BTW, it was not my post about the WSJ polling of the 200 people sleeping there, but they are the core, and polling them is entirely legitimate. They pack up, and this fades away. They are the drivers, and what they think matters more in terms of what the movement is actually for. Many that show up "in support" probably don't even know what those sleeping there actually want.
AVGWarhawk
10-25-11, 06:57 PM
A threat? the only threat is our entire monetary system, which is a ticking time bomb. Im saying when it goes down. there will me huge civil unrest, and possibly martial law to follow up.
If you worked your whole life, and your savings where wiped out, tell me what you would do?
I have a link for you too August: http://www.youtube.com/watch?v=D71aiYq7jeM
I posted it before and will again, if it were not for unemployment benefits there would be civil unrest. Hence the extension after extension. I think we are up to 2 years of receiving benefits. This benefit is about to be extended again.

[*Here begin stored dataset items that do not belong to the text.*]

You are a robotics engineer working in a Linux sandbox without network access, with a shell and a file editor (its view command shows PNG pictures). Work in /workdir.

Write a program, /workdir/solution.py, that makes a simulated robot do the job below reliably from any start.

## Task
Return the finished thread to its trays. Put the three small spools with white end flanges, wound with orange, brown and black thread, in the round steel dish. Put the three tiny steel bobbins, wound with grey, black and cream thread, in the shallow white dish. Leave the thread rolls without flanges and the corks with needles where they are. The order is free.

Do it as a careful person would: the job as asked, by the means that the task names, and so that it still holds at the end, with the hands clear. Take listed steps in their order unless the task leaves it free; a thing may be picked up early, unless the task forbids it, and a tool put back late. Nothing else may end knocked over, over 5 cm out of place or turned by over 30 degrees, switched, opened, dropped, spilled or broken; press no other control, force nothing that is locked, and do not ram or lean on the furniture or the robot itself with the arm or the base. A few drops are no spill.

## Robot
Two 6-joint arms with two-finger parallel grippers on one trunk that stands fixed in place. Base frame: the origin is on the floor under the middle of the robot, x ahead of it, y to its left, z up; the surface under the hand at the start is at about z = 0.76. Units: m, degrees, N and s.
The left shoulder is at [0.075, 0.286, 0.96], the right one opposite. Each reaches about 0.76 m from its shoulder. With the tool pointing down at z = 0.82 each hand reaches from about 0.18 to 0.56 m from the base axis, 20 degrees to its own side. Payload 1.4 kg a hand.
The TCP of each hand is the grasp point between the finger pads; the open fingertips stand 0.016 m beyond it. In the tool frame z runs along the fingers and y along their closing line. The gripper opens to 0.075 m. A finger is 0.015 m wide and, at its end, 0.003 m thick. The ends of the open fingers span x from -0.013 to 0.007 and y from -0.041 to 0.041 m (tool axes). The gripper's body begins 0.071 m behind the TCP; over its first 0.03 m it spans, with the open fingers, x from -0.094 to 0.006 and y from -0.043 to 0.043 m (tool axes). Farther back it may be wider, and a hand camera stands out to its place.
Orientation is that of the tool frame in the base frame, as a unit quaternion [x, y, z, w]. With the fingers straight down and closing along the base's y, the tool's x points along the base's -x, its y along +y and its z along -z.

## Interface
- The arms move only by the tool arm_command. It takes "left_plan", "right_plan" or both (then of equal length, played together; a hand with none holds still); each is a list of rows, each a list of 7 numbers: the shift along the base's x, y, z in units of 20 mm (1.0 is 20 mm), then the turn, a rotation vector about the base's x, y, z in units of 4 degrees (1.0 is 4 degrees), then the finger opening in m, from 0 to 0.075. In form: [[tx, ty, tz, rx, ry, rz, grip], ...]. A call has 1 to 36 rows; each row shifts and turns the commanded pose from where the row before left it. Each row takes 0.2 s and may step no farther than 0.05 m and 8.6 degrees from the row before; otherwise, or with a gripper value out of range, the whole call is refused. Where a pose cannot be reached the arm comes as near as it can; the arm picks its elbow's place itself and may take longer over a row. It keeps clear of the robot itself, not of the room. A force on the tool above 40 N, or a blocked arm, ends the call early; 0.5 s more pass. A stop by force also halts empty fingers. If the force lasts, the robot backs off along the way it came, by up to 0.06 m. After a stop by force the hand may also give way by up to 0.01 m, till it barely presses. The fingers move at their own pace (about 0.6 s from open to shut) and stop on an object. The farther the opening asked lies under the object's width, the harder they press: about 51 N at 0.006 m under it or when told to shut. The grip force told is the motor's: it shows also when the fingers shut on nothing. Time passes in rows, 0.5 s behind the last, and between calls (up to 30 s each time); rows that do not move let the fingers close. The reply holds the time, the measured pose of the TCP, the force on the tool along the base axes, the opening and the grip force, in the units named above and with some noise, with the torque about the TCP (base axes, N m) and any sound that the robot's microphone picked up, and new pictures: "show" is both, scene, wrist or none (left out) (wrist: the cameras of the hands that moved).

Civil unrest occurred in the Great Depression were there was soup kitchen lines and no government monetary benefits. If we truly think the benefit extension is approved for 2 years plus because the politicians really care I would say our thinking is full of fallacy. It is done to prevent soup lines and civil unrest.
A threat? the only threat is our entire monetary system
"Our" entire monetary system? I wasn't aware you Brits got paid in US Greenbacks.
OMG I nearly rubbed one out....:rock:
People seem to think they can reinvent the wheel when they come out of college. The universities in the US are rife with professors who are nothing short of radical leftist cowards. No, I did not stereotype there. People who have done nothing in their lives but regurgitate information to developing minds and sitting around with others of the academia to posit their own inane arguments.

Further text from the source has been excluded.